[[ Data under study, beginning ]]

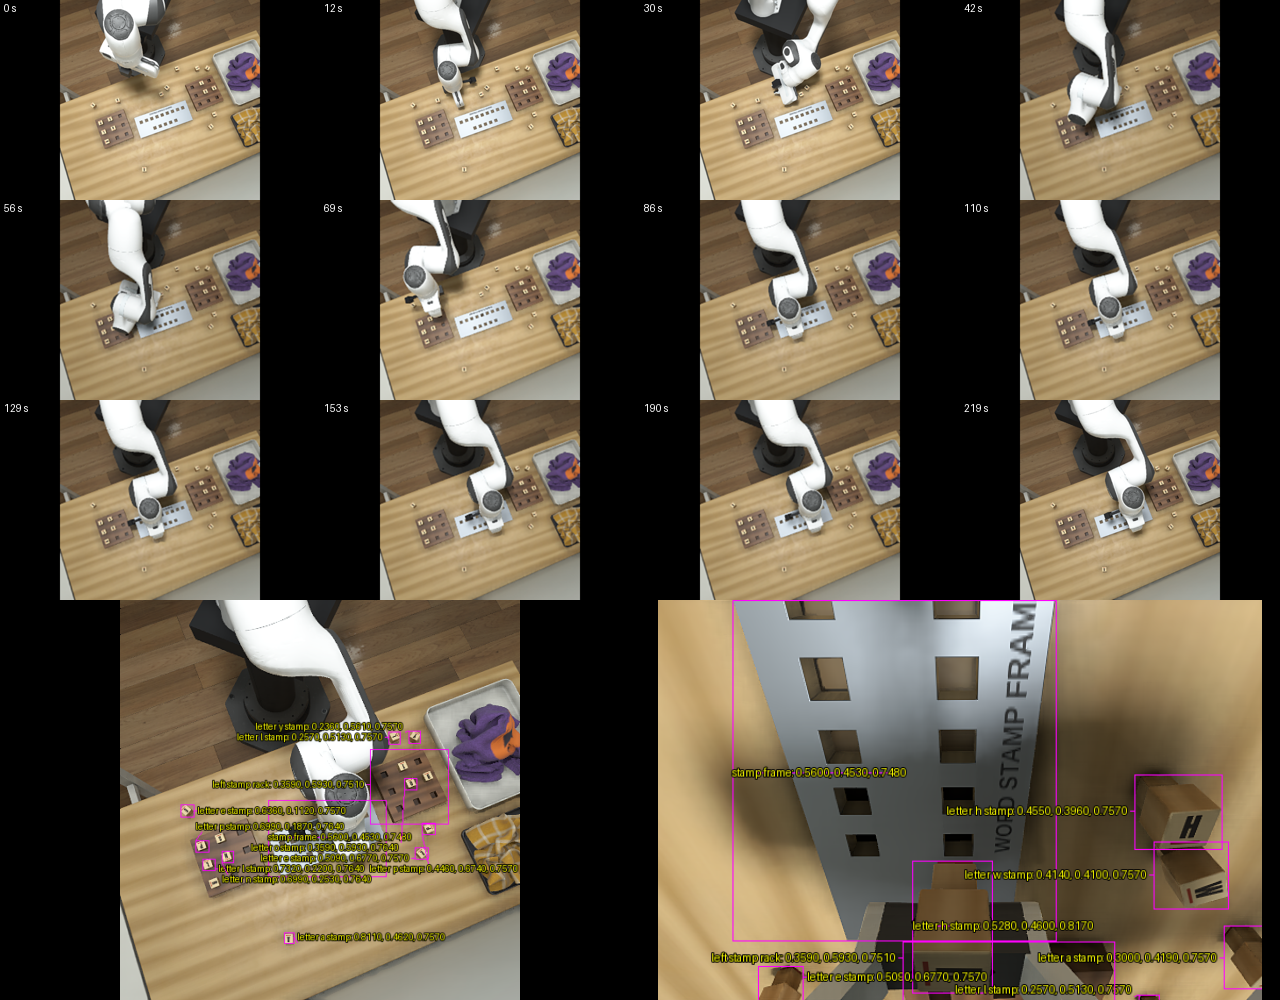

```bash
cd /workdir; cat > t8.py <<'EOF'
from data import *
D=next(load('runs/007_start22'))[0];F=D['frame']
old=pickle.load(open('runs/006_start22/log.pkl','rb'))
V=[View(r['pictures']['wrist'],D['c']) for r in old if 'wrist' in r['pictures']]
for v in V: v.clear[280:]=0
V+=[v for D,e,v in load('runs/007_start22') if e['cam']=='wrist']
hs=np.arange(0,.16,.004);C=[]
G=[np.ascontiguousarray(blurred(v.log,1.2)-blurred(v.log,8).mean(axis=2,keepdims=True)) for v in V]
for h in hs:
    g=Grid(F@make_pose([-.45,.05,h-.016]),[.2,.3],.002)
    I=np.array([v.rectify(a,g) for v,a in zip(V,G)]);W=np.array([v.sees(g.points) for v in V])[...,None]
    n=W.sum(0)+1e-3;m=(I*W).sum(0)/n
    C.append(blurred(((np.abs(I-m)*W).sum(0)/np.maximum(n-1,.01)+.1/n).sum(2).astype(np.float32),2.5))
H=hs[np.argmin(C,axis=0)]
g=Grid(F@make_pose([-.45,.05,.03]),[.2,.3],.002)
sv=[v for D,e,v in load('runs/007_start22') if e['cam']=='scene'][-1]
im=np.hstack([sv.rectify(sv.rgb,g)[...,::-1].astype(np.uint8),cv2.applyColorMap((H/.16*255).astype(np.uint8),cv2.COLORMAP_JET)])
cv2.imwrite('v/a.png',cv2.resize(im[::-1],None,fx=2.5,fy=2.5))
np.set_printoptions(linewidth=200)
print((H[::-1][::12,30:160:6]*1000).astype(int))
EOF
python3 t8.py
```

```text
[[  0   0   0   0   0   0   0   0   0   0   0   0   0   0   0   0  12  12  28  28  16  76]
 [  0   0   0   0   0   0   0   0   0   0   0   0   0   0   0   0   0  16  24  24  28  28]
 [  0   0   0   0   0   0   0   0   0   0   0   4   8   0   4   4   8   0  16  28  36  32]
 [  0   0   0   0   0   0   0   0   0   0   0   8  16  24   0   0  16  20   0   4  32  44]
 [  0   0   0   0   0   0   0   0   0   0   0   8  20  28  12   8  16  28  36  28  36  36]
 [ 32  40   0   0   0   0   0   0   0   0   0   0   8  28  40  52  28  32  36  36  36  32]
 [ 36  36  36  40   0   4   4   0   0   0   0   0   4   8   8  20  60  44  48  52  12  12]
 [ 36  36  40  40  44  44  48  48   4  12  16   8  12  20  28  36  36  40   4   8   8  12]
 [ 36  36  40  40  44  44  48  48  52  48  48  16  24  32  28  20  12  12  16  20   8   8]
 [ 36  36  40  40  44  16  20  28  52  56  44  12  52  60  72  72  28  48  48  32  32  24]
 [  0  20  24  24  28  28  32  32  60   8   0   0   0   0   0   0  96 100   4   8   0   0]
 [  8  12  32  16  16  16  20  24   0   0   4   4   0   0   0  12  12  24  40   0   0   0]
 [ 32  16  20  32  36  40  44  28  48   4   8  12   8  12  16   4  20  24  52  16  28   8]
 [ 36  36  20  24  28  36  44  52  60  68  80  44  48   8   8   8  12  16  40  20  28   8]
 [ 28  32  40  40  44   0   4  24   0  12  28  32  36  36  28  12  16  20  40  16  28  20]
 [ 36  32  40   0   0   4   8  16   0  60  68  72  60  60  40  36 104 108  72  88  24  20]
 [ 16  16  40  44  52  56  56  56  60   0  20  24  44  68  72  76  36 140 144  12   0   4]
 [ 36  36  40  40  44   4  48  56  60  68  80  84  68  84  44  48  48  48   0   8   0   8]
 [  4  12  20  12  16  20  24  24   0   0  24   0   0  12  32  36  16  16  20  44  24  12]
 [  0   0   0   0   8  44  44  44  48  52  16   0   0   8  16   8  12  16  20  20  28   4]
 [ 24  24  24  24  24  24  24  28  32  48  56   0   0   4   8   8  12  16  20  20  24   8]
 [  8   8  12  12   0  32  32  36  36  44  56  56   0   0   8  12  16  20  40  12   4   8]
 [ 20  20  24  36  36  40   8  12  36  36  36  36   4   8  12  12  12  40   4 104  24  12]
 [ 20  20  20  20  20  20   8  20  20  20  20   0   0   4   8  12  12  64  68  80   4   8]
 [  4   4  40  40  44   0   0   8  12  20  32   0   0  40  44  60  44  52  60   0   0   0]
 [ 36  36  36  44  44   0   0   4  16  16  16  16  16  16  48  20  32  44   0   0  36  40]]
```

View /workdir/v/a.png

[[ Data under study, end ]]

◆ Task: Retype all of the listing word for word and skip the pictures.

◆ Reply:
```bash
cd /workdir; cat > t8.py <<'EOF'
from data import *
D=next(load('runs/007_start22'))[0];F=D['frame']
old=pickle.load(open('runs/006_start22/log.pkl','rb'))
V=[View(r['pictures']['wrist'],D['c']) for r in old if 'wrist' in r['pictures']]
for v in V: v.clear[280:]=0
V+=[v for D,e,v in load('runs/007_start22') if e['cam']=='wrist']
hs=np.arange(0,.16,.004);C=[]
G=[np.ascontiguousarray(blurred(v.log,1.2)-blurred(v.log,8).mean(axis=2,keepdims=True)) for v in V]
for h in hs:
    g=Grid(F@make_pose([-.45,.05,h-.016]),[.2,.3],.002)
    I=np.array([v.rectify(a,g) for v,a in zip(V,G)]);W=np.array([v.sees(g.points) for v in V])[...,None]
    n=W.sum(0)+1e-3;m=(I*W).sum(0)/n
    C.append(blurred(((np.abs(I-m)*W).sum(0)/np.maximum(n-1,.01)+.1/n).sum(2).astype(np.float32),2.5))
H=hs[np.argmin(C,axis=0)]
g=Grid(F@make_pose([-.45,.05,.03]),[.2,.3],.002)
sv=[v for D,e,v in load('runs/007_start22') if e['cam']=='scene'][-1]
im=np.hstack([sv.rectify(sv.rgb,g)[...,::-1].astype(np.uint8),cv2.applyColorMap((H/.16*255).astype(np.uint8),cv2.COLORMAP_JET)])
cv2.imwrite('v/a.png',cv2.resize(im[::-1],None,fx=2.5,fy=2.5))
np.set_printoptions(linewidth=200)
print((H[::-1][::12,30:160:6]*1000).astype(int))
EOF
python3 t8.py
```

```text
[[  0   0   0   0   0   0   0   0   0   0   0   0   0   0   0   0  12  12  28  28  16  76]
 [  0   0   0   0   0   0   0   0   0   0   0   0   0   0   0   0   0  16  24  24  28  28]
 [  0   0   0   0   0   0   0   0   0   0   0   4   8   0   4   4   8   0  16  28  36  32]
 [  0   0   0   0   0   0   0   0   0   0   0   8  16  24   0   0  16  20   0   4  32  44]
 [  0   0   0   0   0   0   0   0   0   0   0   8  20  28  12   8  16  28  36  28  36  36]
 [ 32  40   0   0   0   0   0   0   0   0   0   0   8  28  40  52  28  32  36  36  36  32]
 [ 36  36  36  40   0   4   4   0   0   0   0   0   4   8   8  20  60  44  48  52  12  12]
 [ 36  36  40  40  44  44  48  48   4  12  16   8  12  20  28  36  36  40   4   8   8  12]
 [ 36  36  40  40  44  44  48  48  52  48  48  16  24  32  28  20  12  12  16  20   8   8]
 [ 36  36  40  40  44  16  20  28  52  56  44  12  52  60  72  72  28  48  48  32  32  24]
 [  0  20  24  24  28  28  32  32  60   8   0   0   0   0   0   0  96 100   4   8   0   0]
 [  8  12  32  16  16  16  20  24   0   0   4   4   0   0   0  12  12  24  40   0   0   0]
 [ 32  16  20  32  36  40  44  28  48   4   8  12   8  12  16   4  20  24  52  16  28   8]
 [ 36  36  20  24  28  36  44  52  60  68  80  44  48   8   8   8  12  16  40  20  28   8]
 [ 28  32  40  40  44   0   4  24   0  12  28  32  36  36  28  12  16  20  40  16  28  20]
 [ 36  32  40   0   0   4   8  16   0  60  68  72  60  60  40  36 104 108  72  88  24  20]
 [ 16  16  40  44  52  56  56  56  60   0  20  24  44  68  72  76  36 140 144  12   0   4]
 [ 36  36  40  40  44   4  48  56  60  68  80  84  68  84  44  48  48  48   0   8   0   8]
 [  4  12  20  12  16  20  24  24   0   0  24   0   0  12  32  36  16  16  20  44  24  12]
 [  0   0   0   0   8  44  44  44  48  52  16   0   0   8  16   8  12  16  20  20  28   4]
 [ 24  24  24  24  24  24  24  28  32  48  56   0   0   4   8   8  12  16  20  20  24   8]
 [  8   8  12  12   0  32  32  36  36  44  56  56   0   0   8  12  16  20  40  12   4   8]
 [ 20  20  24  36  36  40   8  12  36  36  36  36   4   8  12  12  12  40   4 104  24  12]
 [ 20  20  20  20  20  20   8  20  20  20  20   0   0   4   8  12  12  64  68  80   4   8]
 [  4   4  40  40  44   0   0   8  12  20  32   0   0  40  44  60  44  52  60   0   0   0]
 [ 36  36  36  44  44   0   0   4  16  16  16  16  16  16  48  20  32  44   0   0  36  40]]
```

View /workdir/v/a.png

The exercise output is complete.